If you’ve been using Google to search for just about anything lately, you’ve probably noticed a strange trend: entries from Wikipedia appear at or near the top of the first results page. What’s going on here? Is it something we should worry about? What, if anything, should you do about it for the sake of your web site?
The first thing you should know is that you're not imagining this trend. Hitwise recently reported that Wikipedia's share of Google downstream traffic has gone up 166 percent over the past 12 months. Wikipedia receives 70 percent of its traffic from the search engines. Google by far is the largest source of search engine traffic for the online encyclopedia anyone can edit; half of Wikipedia's visitors show up as a result of being referred from Google.

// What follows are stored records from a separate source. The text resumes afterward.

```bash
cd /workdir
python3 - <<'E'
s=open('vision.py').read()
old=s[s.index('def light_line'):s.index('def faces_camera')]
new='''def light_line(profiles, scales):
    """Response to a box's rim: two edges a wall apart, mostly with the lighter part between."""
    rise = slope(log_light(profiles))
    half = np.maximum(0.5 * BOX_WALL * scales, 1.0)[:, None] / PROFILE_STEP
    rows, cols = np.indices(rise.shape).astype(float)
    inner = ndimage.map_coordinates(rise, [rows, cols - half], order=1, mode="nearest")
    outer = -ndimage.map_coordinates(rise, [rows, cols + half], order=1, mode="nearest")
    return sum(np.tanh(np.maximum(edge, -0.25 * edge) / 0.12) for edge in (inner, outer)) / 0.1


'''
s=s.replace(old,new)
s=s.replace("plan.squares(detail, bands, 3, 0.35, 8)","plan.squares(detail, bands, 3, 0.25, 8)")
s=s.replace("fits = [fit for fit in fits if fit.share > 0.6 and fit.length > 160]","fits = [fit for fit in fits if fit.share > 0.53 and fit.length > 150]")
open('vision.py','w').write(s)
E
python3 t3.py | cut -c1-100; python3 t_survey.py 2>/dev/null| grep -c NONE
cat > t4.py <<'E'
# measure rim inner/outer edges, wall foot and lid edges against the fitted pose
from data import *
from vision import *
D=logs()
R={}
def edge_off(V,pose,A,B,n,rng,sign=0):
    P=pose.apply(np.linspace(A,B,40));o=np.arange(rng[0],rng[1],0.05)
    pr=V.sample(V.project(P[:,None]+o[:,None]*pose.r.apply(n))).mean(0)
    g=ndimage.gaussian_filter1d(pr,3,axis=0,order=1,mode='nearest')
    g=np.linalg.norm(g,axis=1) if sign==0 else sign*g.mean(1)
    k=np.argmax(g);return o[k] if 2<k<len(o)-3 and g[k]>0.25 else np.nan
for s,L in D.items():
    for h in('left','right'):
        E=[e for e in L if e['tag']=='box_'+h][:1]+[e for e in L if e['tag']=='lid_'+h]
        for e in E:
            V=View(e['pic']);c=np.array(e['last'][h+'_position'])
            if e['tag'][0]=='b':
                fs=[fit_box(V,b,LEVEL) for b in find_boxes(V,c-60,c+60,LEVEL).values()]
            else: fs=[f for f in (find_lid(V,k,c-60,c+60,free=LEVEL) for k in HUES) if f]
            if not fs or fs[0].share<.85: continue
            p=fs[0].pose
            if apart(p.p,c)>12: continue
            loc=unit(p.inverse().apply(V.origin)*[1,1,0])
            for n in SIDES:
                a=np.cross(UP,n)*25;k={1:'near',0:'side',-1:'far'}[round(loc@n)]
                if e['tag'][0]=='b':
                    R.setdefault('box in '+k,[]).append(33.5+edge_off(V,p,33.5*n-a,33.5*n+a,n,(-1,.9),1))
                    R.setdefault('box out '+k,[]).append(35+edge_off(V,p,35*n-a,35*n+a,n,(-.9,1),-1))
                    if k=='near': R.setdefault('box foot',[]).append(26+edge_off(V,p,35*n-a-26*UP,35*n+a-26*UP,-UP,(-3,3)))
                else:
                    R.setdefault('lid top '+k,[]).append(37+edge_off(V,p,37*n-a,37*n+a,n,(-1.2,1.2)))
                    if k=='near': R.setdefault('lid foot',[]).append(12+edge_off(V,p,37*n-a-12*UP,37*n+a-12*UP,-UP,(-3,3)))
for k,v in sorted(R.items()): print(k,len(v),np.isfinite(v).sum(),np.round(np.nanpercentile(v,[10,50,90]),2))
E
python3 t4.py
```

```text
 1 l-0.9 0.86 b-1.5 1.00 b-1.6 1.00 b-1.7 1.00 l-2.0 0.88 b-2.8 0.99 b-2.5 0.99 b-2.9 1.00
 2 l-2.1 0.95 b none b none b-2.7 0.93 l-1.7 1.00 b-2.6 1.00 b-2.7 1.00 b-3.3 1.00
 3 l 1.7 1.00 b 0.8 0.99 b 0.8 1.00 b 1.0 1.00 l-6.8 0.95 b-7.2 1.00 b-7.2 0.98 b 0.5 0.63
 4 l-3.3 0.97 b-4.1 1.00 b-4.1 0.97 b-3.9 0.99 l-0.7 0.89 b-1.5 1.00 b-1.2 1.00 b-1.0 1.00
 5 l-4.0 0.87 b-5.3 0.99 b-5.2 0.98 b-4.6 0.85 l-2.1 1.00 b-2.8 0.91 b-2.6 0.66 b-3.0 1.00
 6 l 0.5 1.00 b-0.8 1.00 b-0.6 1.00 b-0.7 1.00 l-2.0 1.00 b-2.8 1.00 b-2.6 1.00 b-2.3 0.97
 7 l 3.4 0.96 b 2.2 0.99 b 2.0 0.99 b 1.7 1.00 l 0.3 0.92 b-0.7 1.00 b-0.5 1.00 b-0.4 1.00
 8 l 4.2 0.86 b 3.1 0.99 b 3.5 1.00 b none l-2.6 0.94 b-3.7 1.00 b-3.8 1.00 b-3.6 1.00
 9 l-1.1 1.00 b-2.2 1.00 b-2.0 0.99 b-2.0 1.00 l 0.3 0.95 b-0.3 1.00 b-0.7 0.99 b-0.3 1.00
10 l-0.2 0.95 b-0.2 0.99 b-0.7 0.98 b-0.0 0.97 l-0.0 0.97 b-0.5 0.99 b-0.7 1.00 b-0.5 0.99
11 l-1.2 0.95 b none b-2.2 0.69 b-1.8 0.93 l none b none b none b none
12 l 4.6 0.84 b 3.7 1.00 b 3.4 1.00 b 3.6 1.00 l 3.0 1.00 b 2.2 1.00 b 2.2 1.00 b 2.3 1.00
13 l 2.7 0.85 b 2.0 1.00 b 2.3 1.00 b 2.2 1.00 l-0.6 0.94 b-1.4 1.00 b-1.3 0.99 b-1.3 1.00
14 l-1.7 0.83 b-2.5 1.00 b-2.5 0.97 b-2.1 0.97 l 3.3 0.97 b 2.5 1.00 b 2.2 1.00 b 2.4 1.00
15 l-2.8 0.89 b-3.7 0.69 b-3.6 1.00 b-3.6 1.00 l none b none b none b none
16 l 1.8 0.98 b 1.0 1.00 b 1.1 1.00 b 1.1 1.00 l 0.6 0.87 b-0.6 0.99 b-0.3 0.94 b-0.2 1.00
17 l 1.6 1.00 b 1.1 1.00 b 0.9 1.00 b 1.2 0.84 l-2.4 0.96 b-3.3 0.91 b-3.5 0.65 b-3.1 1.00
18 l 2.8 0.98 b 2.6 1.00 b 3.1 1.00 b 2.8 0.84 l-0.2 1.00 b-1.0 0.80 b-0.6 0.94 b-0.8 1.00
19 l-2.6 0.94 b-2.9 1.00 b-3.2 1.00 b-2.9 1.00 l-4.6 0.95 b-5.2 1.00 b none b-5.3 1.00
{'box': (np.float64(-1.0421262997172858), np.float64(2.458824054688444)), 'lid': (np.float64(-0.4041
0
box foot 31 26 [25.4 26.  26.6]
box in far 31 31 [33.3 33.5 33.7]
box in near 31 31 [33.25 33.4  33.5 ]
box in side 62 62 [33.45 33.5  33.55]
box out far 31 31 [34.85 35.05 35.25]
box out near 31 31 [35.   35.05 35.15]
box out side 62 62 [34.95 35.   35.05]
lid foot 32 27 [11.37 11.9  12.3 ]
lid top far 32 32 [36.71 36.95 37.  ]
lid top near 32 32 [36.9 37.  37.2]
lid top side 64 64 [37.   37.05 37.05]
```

Wikipedia's rise is also being recorded by comScore. It entered the Internet ratings company's top ten sites for most unique visitors for January 2007. This is the first time it has done so; it was number 13 the previous month. Here are the top sites in descending order, along with their number of unique visitors, rounded to the nearest million:
Yahoo sites, 129 million
Time Warner Network, 117 million
Microsoft sites, 115 million
Google sites, 113 million
eBay, 81 million
Fox Interactive Media, 75 million
Amazon sites, 51 million
Ask network, 49 million
Wikipedia sites, 43 million
New York Times Digital, 40 million
With all due respect, there's more going on here than Stephen Colbert's efforts to vandalize Wikipedia's articles and encourage others to do the same. In one recent week, Wikipedia was the third most popular site in Google's downstream, right after MySpace and Google Image Search. Some think that Wikipedia could be the next Internet giant, and a real challenger to Google's throne.